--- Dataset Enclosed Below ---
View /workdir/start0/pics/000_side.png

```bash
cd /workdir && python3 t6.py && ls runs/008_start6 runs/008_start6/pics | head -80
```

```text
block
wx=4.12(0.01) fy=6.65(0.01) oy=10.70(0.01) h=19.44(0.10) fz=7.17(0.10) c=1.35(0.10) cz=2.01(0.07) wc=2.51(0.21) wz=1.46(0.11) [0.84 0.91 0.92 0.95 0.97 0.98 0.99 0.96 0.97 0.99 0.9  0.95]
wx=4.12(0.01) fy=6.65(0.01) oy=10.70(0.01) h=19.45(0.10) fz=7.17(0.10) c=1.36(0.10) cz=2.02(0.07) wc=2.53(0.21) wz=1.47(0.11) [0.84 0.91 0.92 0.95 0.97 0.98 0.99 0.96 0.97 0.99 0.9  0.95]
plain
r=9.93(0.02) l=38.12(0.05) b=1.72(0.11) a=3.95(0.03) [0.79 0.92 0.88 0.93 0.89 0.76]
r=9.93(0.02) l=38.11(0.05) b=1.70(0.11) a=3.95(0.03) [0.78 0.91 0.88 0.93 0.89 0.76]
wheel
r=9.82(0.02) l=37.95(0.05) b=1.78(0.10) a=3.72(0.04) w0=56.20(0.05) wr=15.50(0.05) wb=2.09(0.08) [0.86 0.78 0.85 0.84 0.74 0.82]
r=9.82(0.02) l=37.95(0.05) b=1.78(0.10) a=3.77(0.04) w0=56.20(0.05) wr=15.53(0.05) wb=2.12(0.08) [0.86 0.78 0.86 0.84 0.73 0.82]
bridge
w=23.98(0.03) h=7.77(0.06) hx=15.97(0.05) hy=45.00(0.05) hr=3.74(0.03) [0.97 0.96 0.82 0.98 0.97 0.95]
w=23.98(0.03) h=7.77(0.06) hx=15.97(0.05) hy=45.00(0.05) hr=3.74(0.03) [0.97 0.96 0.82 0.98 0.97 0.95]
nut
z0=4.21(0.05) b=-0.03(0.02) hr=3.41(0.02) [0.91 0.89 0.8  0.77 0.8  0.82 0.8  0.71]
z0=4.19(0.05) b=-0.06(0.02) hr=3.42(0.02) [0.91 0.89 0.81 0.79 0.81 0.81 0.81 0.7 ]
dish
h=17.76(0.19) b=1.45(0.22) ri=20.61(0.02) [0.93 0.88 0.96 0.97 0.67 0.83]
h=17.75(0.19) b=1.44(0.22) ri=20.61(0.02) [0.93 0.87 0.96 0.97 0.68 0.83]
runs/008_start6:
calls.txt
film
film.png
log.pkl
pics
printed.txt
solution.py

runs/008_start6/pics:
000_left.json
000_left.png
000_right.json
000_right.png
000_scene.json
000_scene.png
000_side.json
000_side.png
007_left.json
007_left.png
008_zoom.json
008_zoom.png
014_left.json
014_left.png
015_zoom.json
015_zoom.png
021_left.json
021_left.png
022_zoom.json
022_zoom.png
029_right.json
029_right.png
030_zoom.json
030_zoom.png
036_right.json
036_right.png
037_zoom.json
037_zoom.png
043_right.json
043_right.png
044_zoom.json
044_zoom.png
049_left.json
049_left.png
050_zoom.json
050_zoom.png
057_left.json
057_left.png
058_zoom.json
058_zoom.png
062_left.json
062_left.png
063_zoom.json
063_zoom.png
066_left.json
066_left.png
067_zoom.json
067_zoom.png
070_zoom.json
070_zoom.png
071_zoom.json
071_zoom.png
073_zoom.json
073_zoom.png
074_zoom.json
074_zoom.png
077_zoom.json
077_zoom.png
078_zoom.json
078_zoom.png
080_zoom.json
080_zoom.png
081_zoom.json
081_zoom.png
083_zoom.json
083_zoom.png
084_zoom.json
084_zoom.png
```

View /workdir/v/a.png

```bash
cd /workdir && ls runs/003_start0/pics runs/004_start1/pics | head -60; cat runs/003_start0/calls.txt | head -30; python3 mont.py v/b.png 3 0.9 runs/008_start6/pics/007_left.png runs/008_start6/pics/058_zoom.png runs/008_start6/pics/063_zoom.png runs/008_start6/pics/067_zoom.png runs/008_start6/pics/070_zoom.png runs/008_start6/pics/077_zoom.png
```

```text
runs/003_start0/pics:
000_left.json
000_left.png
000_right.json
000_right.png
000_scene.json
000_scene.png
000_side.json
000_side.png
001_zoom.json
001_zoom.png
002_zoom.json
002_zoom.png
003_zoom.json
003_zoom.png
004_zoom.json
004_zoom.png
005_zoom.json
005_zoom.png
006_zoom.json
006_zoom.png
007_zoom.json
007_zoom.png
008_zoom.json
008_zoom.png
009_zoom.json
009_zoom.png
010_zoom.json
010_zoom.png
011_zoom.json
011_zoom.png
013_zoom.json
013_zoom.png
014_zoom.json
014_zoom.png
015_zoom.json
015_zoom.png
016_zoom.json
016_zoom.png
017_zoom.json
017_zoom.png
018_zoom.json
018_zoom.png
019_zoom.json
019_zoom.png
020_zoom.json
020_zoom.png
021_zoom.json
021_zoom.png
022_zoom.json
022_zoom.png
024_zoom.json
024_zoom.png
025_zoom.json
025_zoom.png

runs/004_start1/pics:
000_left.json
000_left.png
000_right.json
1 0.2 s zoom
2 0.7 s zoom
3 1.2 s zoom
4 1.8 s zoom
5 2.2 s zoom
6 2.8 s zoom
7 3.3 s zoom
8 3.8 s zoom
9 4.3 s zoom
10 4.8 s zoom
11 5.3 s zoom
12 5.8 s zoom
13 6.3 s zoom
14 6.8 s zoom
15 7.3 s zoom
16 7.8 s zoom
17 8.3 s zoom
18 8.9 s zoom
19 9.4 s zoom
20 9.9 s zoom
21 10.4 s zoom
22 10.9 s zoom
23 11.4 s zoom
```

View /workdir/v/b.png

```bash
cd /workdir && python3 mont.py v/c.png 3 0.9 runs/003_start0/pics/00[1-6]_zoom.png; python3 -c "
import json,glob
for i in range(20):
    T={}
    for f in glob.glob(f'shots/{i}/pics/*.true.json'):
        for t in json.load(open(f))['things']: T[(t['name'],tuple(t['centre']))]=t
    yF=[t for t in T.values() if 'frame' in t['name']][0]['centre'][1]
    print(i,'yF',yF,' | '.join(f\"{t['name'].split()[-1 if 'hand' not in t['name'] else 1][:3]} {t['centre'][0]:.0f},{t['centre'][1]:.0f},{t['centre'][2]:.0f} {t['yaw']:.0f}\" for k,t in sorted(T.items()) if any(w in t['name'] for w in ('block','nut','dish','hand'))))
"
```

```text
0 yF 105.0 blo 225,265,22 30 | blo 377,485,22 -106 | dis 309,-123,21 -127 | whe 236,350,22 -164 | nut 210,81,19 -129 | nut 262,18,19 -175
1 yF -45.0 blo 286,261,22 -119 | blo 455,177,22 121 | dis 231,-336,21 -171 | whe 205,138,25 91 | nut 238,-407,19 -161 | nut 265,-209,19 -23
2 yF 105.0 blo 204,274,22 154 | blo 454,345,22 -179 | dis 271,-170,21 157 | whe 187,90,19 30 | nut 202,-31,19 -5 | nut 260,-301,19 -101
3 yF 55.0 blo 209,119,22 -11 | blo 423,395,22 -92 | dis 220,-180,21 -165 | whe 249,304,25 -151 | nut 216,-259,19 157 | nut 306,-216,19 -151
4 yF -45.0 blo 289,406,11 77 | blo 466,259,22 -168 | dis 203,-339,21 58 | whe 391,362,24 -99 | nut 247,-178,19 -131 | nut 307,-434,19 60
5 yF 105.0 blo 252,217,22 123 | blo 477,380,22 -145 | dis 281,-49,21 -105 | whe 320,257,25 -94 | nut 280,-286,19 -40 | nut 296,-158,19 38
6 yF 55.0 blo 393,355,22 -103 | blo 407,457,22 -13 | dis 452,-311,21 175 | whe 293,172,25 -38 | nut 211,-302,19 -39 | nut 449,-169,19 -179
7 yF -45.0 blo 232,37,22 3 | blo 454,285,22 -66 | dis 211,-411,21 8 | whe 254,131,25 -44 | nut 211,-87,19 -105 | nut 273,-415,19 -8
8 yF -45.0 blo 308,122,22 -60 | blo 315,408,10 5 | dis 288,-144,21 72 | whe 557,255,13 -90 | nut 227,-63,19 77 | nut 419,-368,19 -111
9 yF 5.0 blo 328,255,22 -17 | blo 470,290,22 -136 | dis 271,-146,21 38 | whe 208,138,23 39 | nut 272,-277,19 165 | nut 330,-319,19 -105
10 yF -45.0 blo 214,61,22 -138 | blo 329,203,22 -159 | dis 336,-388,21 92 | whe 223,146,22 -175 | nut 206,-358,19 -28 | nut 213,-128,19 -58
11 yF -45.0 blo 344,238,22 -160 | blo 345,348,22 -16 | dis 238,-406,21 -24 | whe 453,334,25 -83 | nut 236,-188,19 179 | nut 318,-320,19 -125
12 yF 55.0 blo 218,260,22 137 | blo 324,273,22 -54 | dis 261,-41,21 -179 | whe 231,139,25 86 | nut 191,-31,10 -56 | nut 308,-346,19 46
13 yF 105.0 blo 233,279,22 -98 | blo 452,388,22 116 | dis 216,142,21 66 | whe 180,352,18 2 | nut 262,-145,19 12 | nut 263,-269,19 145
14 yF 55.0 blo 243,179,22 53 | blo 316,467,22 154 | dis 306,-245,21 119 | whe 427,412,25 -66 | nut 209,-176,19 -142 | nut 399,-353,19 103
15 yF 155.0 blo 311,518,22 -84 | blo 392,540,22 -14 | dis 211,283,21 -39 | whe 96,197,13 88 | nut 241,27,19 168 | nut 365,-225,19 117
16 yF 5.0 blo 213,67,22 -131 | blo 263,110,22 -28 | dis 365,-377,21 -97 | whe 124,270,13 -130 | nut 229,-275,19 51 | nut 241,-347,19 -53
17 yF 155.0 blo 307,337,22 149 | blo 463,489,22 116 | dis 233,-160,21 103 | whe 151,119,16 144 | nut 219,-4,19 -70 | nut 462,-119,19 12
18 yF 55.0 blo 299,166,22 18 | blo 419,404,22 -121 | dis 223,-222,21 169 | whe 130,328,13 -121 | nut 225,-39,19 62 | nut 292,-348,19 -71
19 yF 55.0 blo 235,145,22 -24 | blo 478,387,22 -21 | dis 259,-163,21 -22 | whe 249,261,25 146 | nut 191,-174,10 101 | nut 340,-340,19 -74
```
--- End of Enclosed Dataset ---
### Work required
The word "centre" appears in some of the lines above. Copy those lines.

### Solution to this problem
        for t in json.load(open(f))['things']: T[(t['name'],tuple(t['centre']))]=t
    yF=[t for t in T.values() if 'frame' in t['name']][0]['centre'][1]
    print(i,'yF',yF,' | '.join(f\"{t['name'].split()[-1 if 'hand' not in t['name'] else 1][:3]} {t['centre'][0]:.0f},{t['centre'][1]:.0f},{t['centre'][2]:.0f} {t['yaw']:.0f}\" for k,t in sorted(T.items()) if any(w in t['name'] for w in ('block','nut','dish','hand'))))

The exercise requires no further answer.